La dame du bateau était gentille, se dit Michel Corsek dans sa chambre d’hôtel en se préparant pour l’apéro. Il a lavé son short de bain et son T-shirt et les a étendus au-dessus de la baignoire après avoir pris sa douche. Il a trié ses photos et remis de l’ordre dans sa valise. Demain il demandera au personnel de nettoyage de passer l’aspirateur dans les coins de la chambre après s’être excusé pour le sable. Il chantonne un air de Charles Trenet en se rasant pour la deuxième fois de la journée ; Michel Corsek a le système pileux très développé mais il aime être rasé de près, c’est une question de respect. Il a repassé sa chemise rayée et son pantalon de lin le matin même. Il n’a plus qu’à finir de cirer ses mocassins en cuir et il sera paré.
Michel Corsek est le premier dans le hall de l’hôtel. Même les organisateurs arrivent deux minutes après lui. La ponctualité, c’est aussi une question de respect pour Michel Corsek ; c’est pour ça qu’il est toujours un quart d’heure en avance.
Ce soir on prend l’apéro chez Lulu.

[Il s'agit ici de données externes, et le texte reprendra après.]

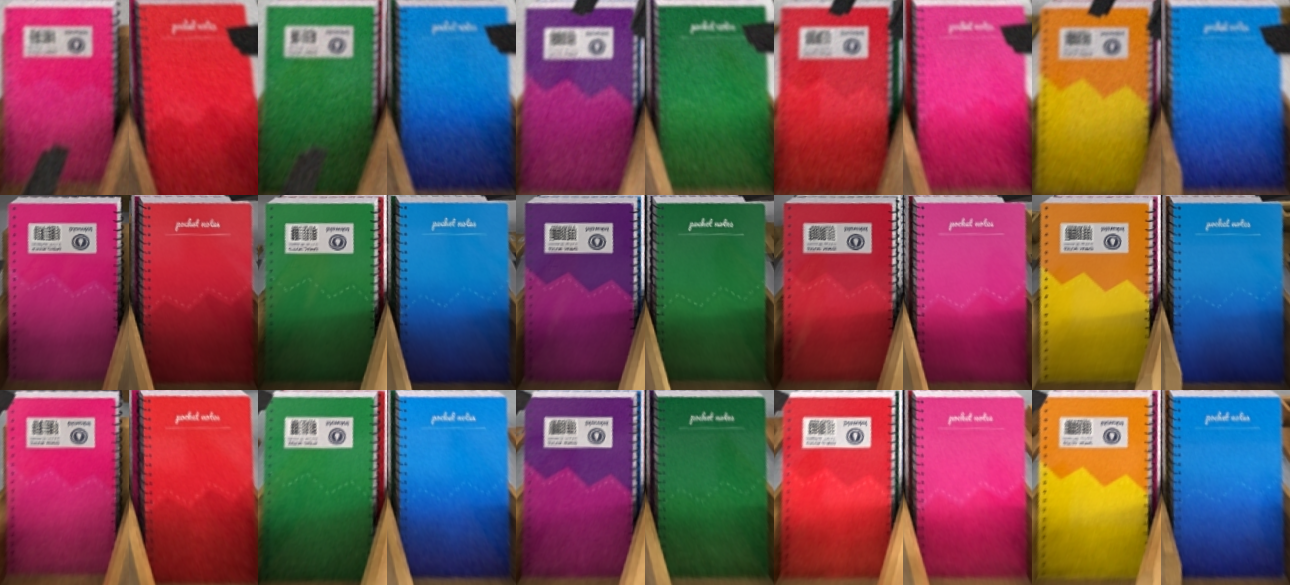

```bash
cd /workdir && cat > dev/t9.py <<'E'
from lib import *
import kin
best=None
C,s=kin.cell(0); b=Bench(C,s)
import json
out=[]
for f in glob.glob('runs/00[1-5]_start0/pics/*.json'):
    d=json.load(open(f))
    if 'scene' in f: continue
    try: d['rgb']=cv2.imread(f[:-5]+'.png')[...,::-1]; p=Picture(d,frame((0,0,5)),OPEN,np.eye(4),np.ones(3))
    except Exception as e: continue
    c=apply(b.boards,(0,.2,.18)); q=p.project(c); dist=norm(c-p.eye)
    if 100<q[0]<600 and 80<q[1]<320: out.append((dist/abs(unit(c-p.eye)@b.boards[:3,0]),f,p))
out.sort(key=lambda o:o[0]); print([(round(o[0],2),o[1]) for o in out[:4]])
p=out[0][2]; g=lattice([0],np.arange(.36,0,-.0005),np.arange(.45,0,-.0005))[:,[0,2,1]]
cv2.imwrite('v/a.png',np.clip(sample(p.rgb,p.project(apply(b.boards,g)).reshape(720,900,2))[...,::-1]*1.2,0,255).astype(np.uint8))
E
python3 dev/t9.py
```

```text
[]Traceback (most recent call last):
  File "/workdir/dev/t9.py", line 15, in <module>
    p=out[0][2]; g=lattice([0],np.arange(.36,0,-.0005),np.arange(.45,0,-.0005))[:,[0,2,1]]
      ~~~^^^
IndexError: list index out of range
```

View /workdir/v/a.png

Michel est content, il pourra la remercier de façon présentable, sans relents ni sueurs froides. Peut-être même qu’il lui achètera un bibelot en céramique posé sur son étagère et censé éloigner le mauvais œil. Michel Corsek n’y croit pas à tout ça, mais si c’est pour faire plaisir, c’est différent.

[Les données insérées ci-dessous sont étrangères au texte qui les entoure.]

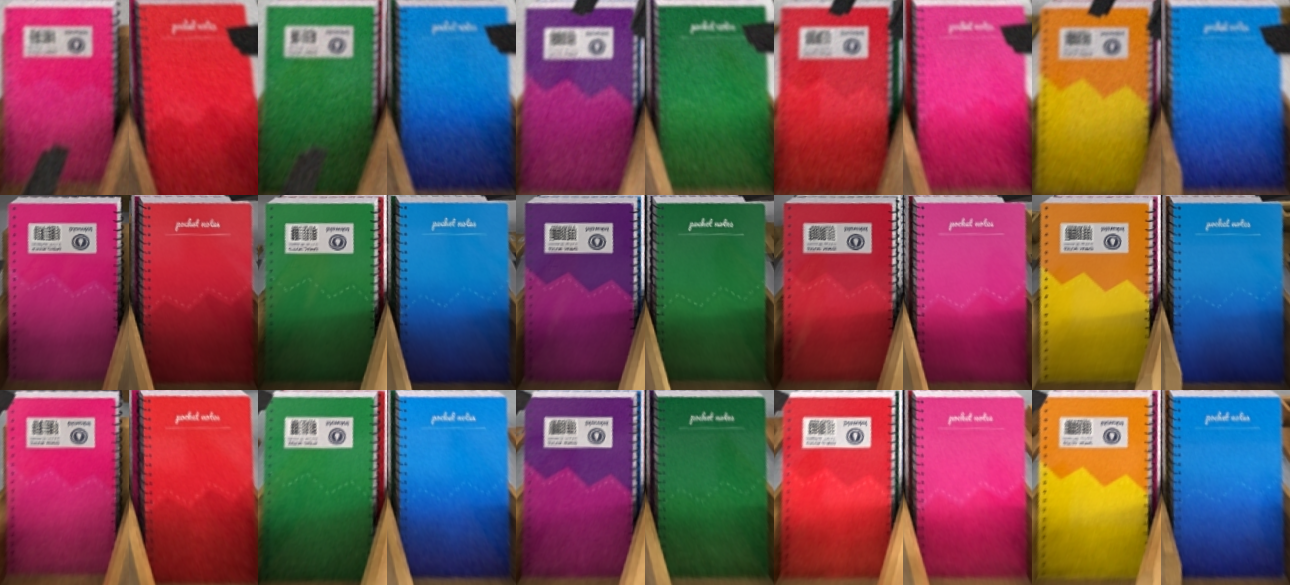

Alors que le minibus arrive à la petite cabane, que Lulu a agrandi en empruntant les tables des restaurants alentour – contre une commission, en Grèce on s’entraide monsieur – Michel aperçoit Lulu conversant avidement avec un grand monsieur à la peau dorée et au corps sculptural même dans ses vêtements trop serrés. Niveau taille, Michel Corsek n’a pas de soucis à se faire, mais c’est pas exactement le même maintien dirons-nous. Pourtant c’est pas faute d’avoir entendu sa mère lui rabâcher de se tenir droit toute son enfance s’il ne voulait pas pousser de travers ; les parents se rendent pas compte parfois. En plus, le grand barbu aux tatouages exotiques a l’air d’avoir de la conversation : Lulu n’arrête pas de rire aux éclats. Lulu Laffryte et le grand musclé viennent les accueillir au minibus avec des mini cocktails à la fraise. Elle présente son colocataire au groupe déjà sous le charme de son sourire de vandale : « Hercule Chopinaud, pour votre plaisir ! » enchaîne-t-il sans cesser de sourire, comme si c’était possible.